It doesn't mean that users will also have to use modules; if this were true then anyone that wasn't currently using modules wouldn't be able to use the JDK at all right now. :smile:

I believe that, because you started publishing an Automatic-Module-Name a long time ago, most IDEs and build tools will already be placing the jgrapht jars into the module path as opposed to the old-style classpath. Publishing explicit descriptors will strengthen the encapsulation and will break the code of anyone that's currently doing something naughty such as looking at private fields in jgrapht reflectively. You can avoid this breakage by marking packages as open, but personally I think anyone doing that kind of unsanctioned reflective access is asking for trouble in the first place!

Awesome, thank you Mark!

On Thu, Jun 4, 2020 at 2:10 PM Mark Raynsford notifications@github.com
wrote:

Hello!

Yes, I can take a look at this in a couple of days. Having Java 11 as a
minimum dependency certainly makes things easier as you don't have to do
anything like placing the module descriptors into META-INF/versions in
order to appease people with old JDKs. It looks like I did write module
descriptors a while back, but they're sitting in a stale branch in my fork.
Shouldn't be hard to bring it all up-to-date though.

what would be the impact of adding modules to jgrapht for the users, e.g.
will this mean that users also have to use modules?

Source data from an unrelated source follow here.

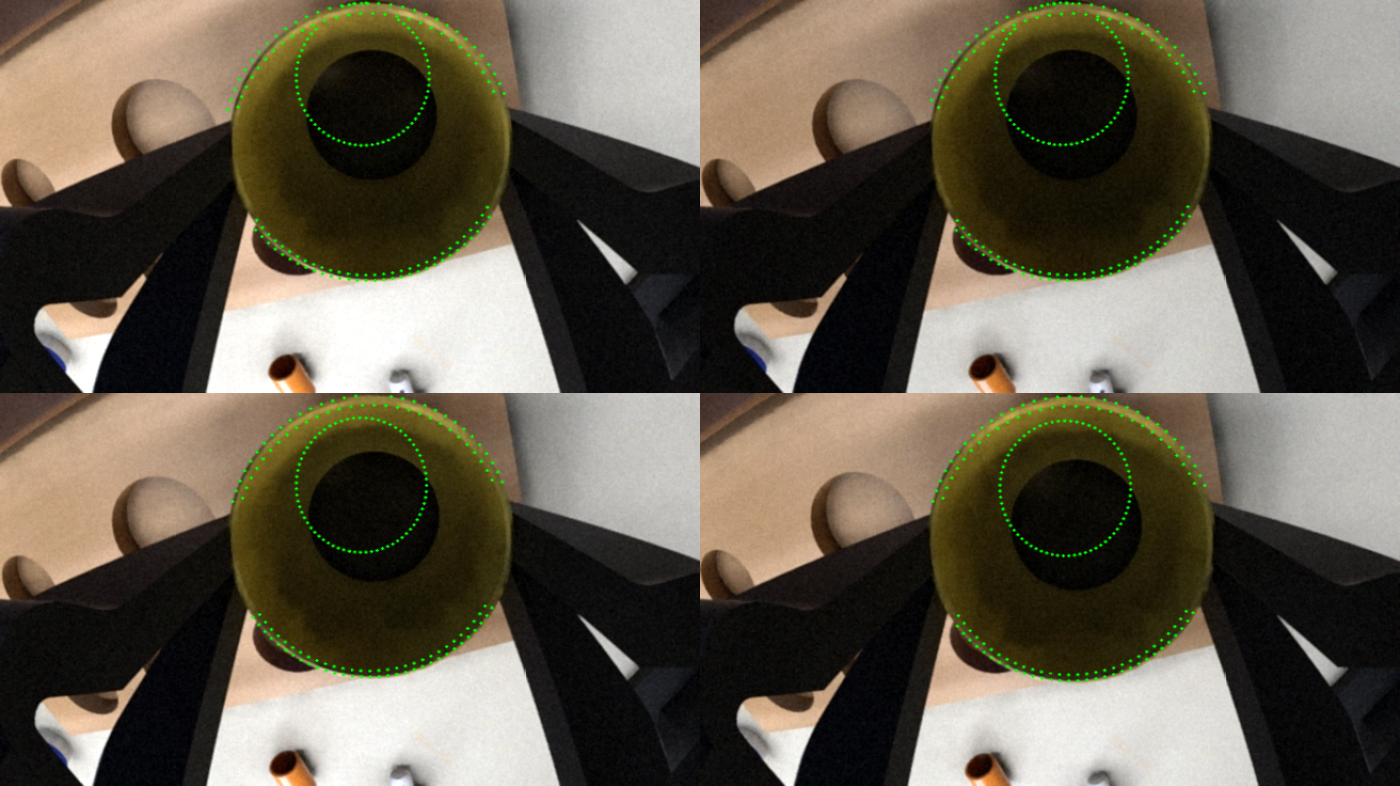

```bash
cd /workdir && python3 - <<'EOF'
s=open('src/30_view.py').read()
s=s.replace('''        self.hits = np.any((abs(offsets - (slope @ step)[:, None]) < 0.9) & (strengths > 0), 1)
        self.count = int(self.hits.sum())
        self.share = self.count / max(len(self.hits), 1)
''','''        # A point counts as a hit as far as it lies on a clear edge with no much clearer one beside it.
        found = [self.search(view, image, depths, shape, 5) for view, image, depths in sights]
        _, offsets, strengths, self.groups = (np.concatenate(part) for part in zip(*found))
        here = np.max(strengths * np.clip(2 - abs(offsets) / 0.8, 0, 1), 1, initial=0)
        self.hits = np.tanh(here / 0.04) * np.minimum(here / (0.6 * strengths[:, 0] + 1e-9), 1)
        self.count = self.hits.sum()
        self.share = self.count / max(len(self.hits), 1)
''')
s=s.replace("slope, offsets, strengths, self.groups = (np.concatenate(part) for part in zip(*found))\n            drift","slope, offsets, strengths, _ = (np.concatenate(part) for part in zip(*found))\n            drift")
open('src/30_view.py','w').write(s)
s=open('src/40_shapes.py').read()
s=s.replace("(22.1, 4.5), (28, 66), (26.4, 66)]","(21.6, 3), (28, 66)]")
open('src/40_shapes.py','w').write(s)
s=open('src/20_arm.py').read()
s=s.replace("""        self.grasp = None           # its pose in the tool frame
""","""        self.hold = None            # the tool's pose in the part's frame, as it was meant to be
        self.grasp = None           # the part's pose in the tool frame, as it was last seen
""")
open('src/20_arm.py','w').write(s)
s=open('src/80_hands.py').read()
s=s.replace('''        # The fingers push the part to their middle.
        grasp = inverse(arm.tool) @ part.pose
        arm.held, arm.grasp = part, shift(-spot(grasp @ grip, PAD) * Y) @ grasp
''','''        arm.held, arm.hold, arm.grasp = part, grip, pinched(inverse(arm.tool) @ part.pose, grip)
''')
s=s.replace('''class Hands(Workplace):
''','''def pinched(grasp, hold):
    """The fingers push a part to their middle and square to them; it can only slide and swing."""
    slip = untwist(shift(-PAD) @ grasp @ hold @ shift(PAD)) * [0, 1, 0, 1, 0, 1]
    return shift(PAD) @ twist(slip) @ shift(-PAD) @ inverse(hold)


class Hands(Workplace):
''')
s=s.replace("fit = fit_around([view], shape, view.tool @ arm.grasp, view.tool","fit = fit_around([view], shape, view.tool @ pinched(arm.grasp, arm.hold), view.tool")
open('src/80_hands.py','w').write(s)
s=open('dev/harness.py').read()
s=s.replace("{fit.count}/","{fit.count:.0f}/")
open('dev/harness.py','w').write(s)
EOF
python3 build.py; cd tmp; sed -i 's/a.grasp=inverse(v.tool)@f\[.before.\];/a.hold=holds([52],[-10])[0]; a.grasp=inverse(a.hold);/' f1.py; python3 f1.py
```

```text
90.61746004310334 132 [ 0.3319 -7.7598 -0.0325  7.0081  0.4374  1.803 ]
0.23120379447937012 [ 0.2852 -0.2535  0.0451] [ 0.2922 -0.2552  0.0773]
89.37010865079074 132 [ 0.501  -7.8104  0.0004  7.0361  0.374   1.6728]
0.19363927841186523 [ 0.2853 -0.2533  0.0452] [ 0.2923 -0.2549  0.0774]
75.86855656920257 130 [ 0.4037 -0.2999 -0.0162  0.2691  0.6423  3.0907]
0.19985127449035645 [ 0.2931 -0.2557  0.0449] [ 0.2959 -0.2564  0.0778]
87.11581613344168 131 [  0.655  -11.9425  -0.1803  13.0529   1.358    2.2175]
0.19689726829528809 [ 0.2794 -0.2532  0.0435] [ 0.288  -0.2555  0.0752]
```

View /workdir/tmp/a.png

It doesn't mean that users will also have to use modules; if this were
true then anyone that wasn't currently using modules wouldn't be able to
use the JDK at all right now. 😄

I believe that, because you started publishing an Automatic-Module-Name a
long time ago, most IDEs and build tools will already be placing the
jgrapht jars into the module path as opposed to the old-style classpath.
Publishing explicit descriptors will strengthen the encapsulation and will
break the code of anyone that's currently doing something naughty such as
looking at private fields in jgrapht reflectively. You can avoid this
breakage by marking packages as open, but personally I think anyone doing
that kind of unsanctioned reflective access is asking for trouble in the
first place!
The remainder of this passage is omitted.